Nanik mengatakan, dirinya memilih berobat di luar negeri semata bukan karena tidak percaya dokter Indonesia.

Namun, ia mengeklaim bahwa berobat ke luar negeri untuk memperoleh second opinion atas penyakitnya.

“Dengan berat hati saya akhirnya pamit Bapak Presiden untuk melakukan pengobatan di LN untuk jantung saya, rencananya hari ini, Rabu (22/7), saya berangkat,” tulis Nanik.

Terpisah, Asisten Khusus Presiden Bidang Komunikasi dan Kebijakan Dirgayuza Setiawan mengonfirmasi Nanik S Deyang telah mengajukan pengunduran diri sebagai Kepala Badan Gizi Nasional (BGN).

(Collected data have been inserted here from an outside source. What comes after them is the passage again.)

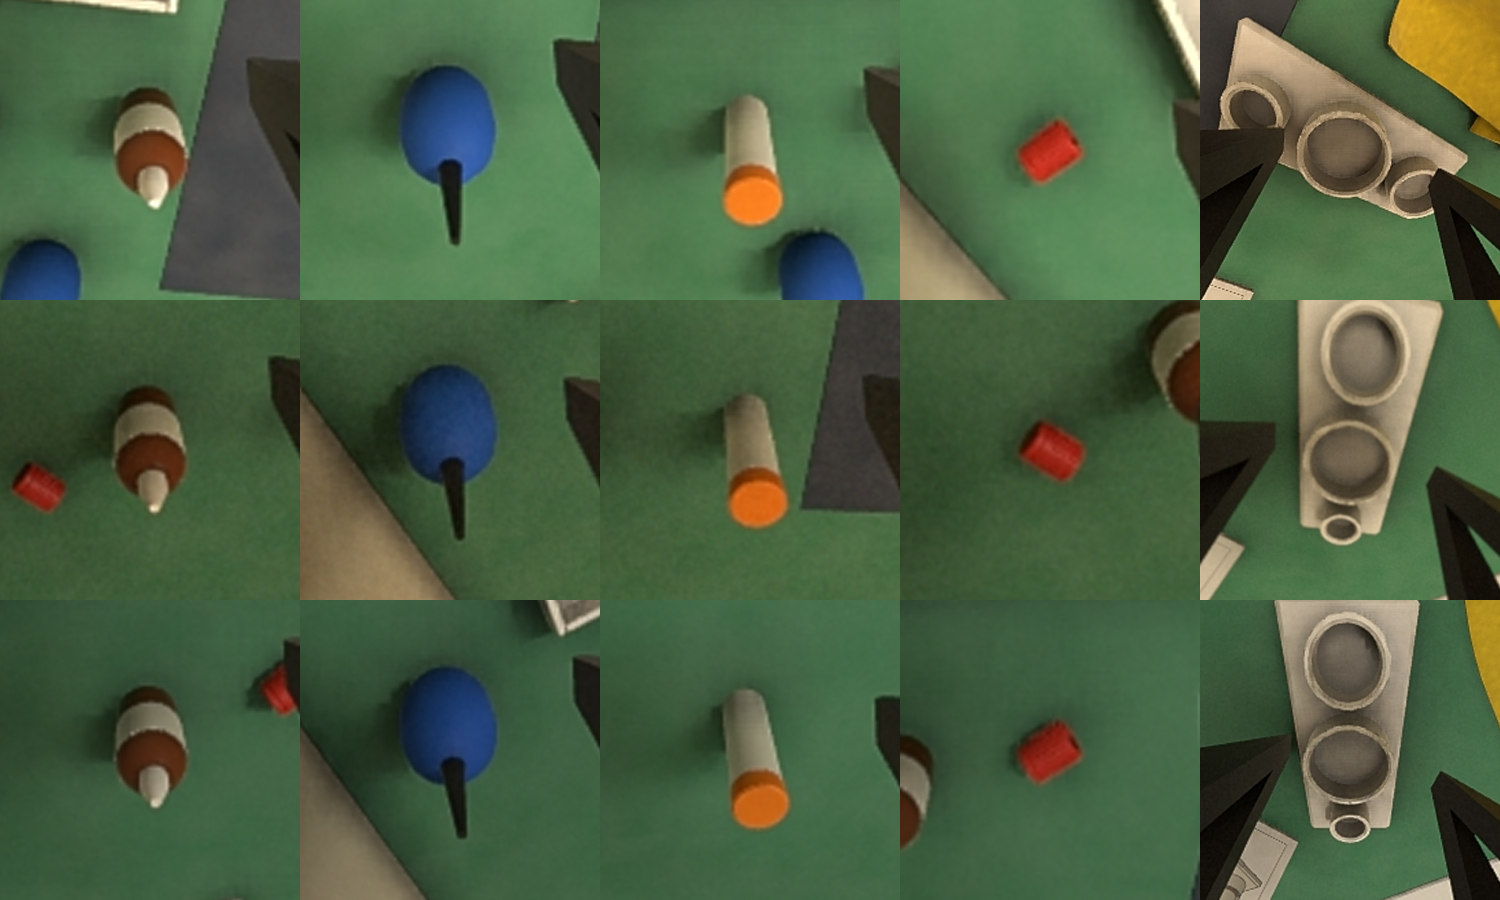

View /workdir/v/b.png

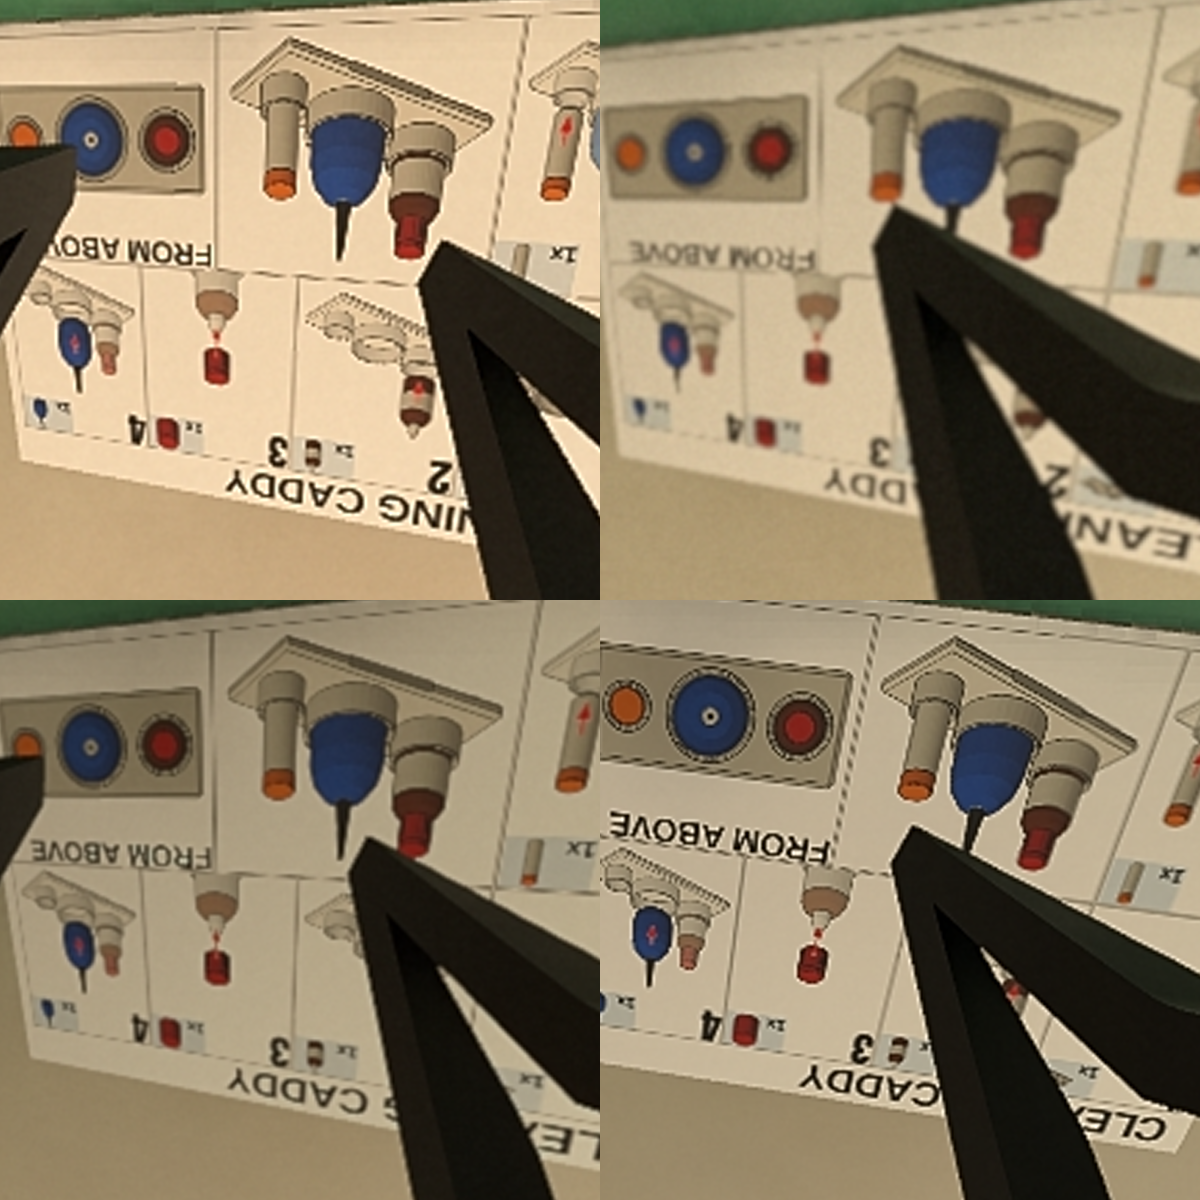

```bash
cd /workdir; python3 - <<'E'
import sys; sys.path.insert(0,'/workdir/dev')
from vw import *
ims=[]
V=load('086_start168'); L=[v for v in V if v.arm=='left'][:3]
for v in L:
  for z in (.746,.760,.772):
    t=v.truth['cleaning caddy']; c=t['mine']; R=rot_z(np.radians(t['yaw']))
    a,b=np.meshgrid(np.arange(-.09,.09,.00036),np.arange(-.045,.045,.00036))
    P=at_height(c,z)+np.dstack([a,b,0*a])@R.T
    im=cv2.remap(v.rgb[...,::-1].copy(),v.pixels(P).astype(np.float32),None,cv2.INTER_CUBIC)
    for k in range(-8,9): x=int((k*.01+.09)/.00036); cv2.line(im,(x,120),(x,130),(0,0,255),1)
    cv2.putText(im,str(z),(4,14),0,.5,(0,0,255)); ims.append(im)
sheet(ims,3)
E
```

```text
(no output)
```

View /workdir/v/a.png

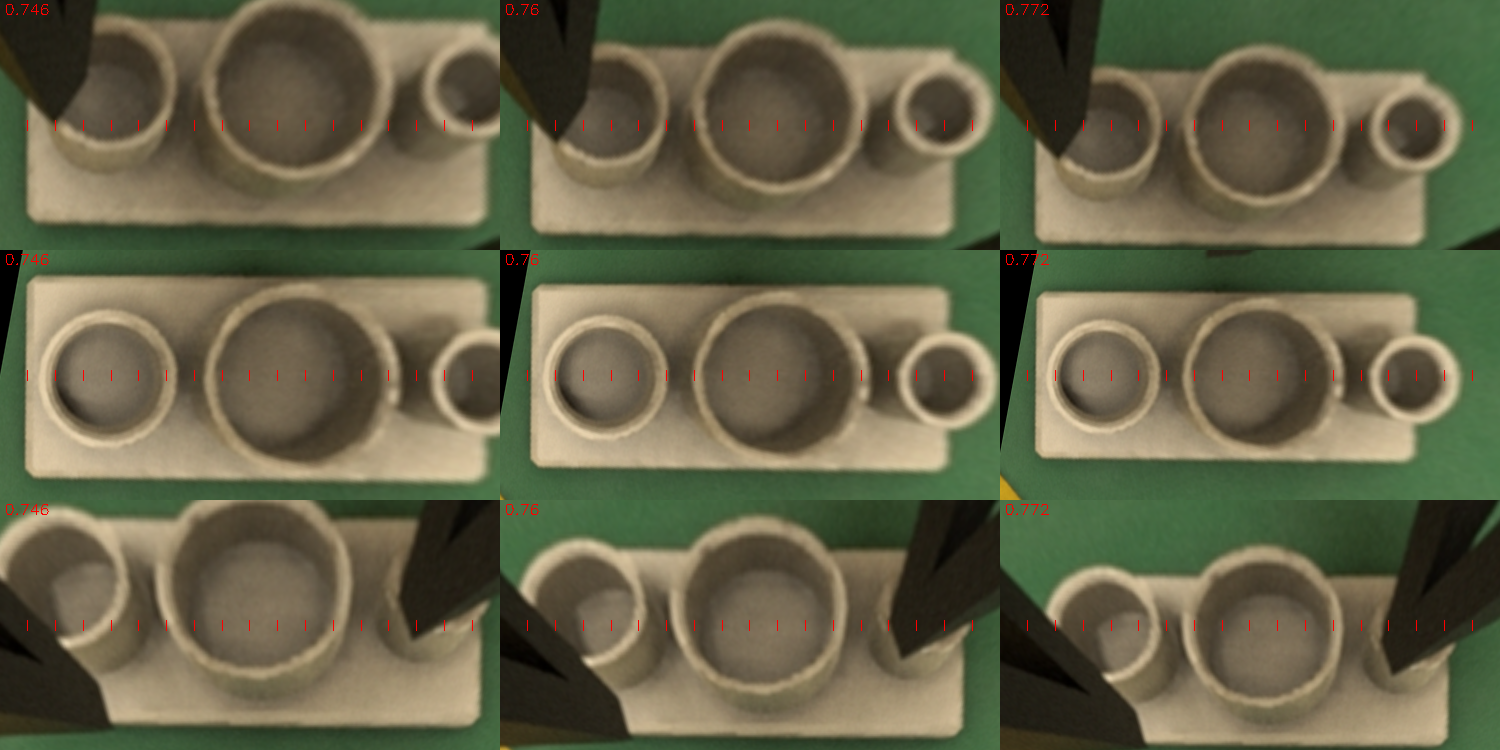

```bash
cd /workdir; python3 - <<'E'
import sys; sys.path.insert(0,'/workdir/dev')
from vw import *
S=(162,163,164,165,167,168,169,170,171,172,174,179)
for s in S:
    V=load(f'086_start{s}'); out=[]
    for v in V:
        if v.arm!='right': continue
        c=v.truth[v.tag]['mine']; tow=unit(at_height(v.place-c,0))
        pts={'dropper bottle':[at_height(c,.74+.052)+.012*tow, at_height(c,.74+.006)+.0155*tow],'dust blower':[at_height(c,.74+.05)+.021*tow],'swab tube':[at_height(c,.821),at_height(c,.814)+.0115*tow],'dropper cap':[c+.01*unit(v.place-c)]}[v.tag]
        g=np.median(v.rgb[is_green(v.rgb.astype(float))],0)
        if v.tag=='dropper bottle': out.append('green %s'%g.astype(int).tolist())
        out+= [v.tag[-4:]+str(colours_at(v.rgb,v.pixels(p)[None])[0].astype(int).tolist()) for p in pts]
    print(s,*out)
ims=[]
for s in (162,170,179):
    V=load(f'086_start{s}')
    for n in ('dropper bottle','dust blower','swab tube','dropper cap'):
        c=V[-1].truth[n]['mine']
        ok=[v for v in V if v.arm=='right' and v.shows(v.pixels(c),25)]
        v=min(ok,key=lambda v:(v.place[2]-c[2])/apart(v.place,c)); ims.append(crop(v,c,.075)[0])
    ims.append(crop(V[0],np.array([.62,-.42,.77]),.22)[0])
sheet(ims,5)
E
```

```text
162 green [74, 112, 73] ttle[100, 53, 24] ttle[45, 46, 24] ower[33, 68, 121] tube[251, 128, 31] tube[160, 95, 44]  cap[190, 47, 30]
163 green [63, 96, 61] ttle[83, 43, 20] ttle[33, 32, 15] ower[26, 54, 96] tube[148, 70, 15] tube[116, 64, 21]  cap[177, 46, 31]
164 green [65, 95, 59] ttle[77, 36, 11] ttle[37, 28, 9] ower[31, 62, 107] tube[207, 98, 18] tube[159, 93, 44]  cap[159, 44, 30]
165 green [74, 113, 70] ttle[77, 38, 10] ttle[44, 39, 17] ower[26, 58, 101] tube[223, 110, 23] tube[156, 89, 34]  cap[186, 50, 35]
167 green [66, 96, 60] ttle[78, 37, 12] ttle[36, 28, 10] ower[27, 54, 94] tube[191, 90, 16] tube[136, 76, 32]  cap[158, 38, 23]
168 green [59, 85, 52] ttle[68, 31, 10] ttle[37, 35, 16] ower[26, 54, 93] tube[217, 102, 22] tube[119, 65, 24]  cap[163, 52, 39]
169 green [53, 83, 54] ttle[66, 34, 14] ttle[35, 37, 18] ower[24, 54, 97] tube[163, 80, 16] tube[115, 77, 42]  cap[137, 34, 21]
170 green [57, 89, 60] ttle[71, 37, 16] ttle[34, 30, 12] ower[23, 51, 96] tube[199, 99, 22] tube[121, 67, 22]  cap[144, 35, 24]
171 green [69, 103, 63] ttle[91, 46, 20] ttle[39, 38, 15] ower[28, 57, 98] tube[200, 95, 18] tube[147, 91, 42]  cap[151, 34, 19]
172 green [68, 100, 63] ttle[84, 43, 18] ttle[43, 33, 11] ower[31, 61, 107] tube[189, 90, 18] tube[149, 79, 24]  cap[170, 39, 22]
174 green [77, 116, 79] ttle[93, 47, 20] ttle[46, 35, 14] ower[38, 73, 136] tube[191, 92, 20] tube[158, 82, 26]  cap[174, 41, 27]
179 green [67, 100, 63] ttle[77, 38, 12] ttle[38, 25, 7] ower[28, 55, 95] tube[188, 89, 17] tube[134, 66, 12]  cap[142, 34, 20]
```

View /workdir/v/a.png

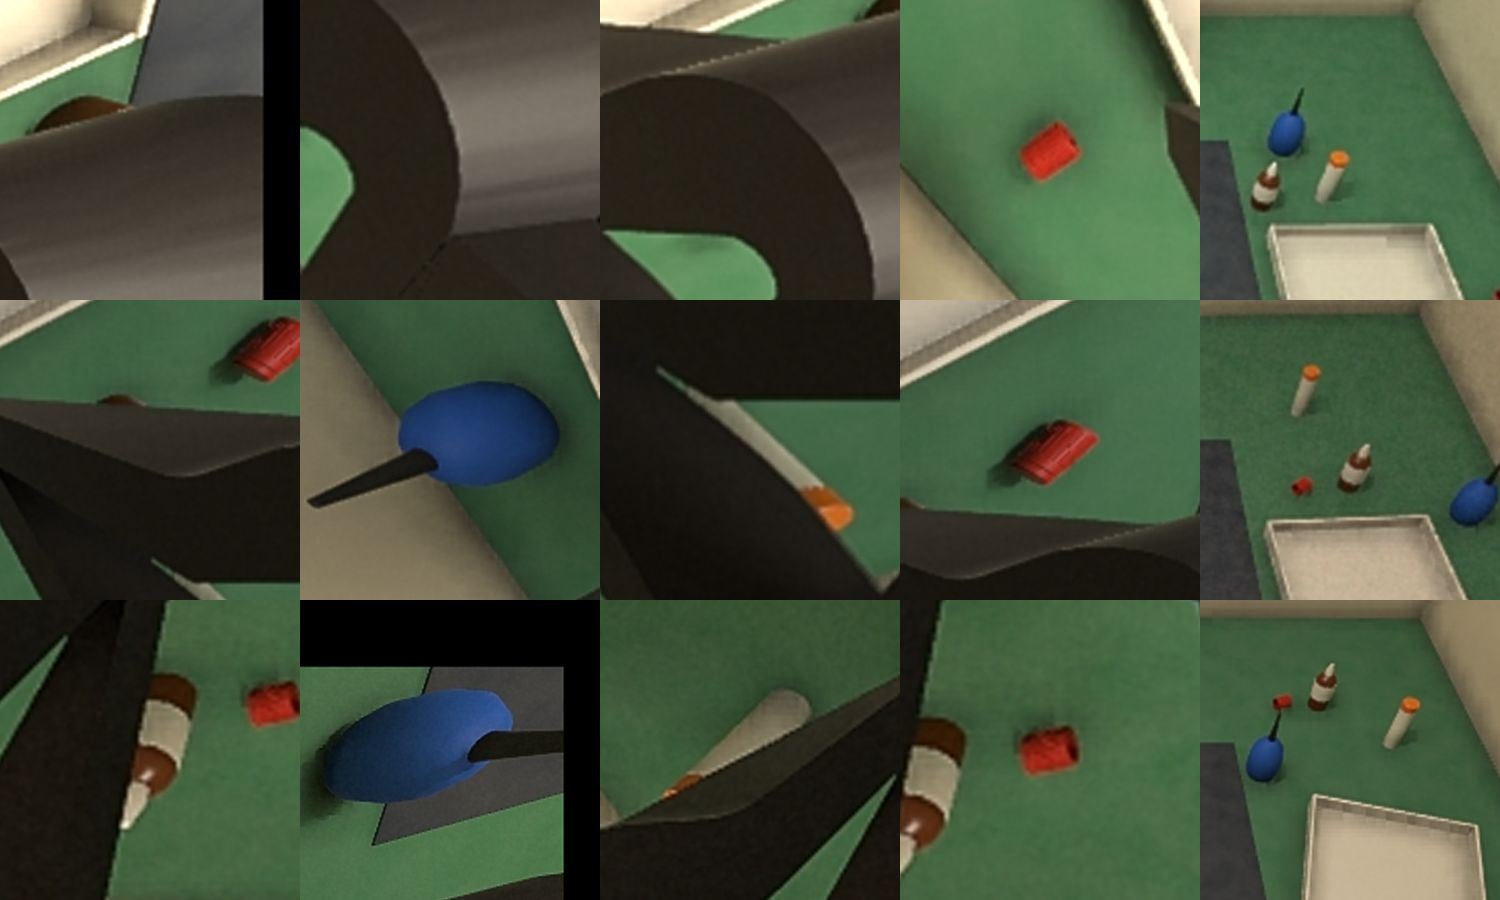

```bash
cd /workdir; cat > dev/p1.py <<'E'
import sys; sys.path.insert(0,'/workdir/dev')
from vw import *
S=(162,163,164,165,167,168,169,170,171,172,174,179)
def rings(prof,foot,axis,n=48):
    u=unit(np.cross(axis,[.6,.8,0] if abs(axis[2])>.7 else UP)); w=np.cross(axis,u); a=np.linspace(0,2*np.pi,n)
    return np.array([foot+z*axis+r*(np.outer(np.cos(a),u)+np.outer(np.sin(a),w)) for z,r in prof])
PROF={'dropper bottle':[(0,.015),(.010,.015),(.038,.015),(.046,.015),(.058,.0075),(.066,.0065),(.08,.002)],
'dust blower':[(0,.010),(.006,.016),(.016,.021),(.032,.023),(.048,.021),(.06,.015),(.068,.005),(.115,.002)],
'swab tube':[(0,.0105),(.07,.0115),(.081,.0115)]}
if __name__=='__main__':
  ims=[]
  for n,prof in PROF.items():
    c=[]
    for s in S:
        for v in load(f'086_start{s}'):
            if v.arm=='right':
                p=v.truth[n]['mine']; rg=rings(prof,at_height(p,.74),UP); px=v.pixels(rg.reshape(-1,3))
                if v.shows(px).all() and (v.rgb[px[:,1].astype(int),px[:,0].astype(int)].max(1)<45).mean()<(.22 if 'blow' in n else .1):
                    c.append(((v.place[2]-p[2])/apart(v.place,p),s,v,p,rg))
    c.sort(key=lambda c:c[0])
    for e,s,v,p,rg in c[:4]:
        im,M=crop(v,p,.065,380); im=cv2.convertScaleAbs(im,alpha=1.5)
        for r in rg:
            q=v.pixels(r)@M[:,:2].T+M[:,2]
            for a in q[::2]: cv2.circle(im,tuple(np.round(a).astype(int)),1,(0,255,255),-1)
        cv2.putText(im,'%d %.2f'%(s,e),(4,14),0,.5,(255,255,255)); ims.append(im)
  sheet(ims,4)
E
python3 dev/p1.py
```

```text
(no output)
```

“Hari ini Ibu Nanik Deyang berpamitan kepada Presiden Prabowo untuk menjalani pengobatan jantung sekaligus mengundurkan diri sebagai Kepala Badan Gizi Nasional,” ujar Yuza seperti yang dikonfirmasi pada Rabu, dilansir dari Antara.

Dia mengatakan bahwa dalam waktu sekitar satu setengah bulan memimpin BGN, Nanik telah membongkar berbagai persoalan dan meletakkan sejumlah fondasi reformasi.

Beberapa langkah yang dilakukan Nanik antara lain mengevaluasi hampir 28.000 Satuan Pelayanan Pemenuhan Gizi (SPPG), mengklasifikasikan 3.000 dapur berdasarkan standar mutu, menghentikan ekspansi dapur di wilayah jenuh.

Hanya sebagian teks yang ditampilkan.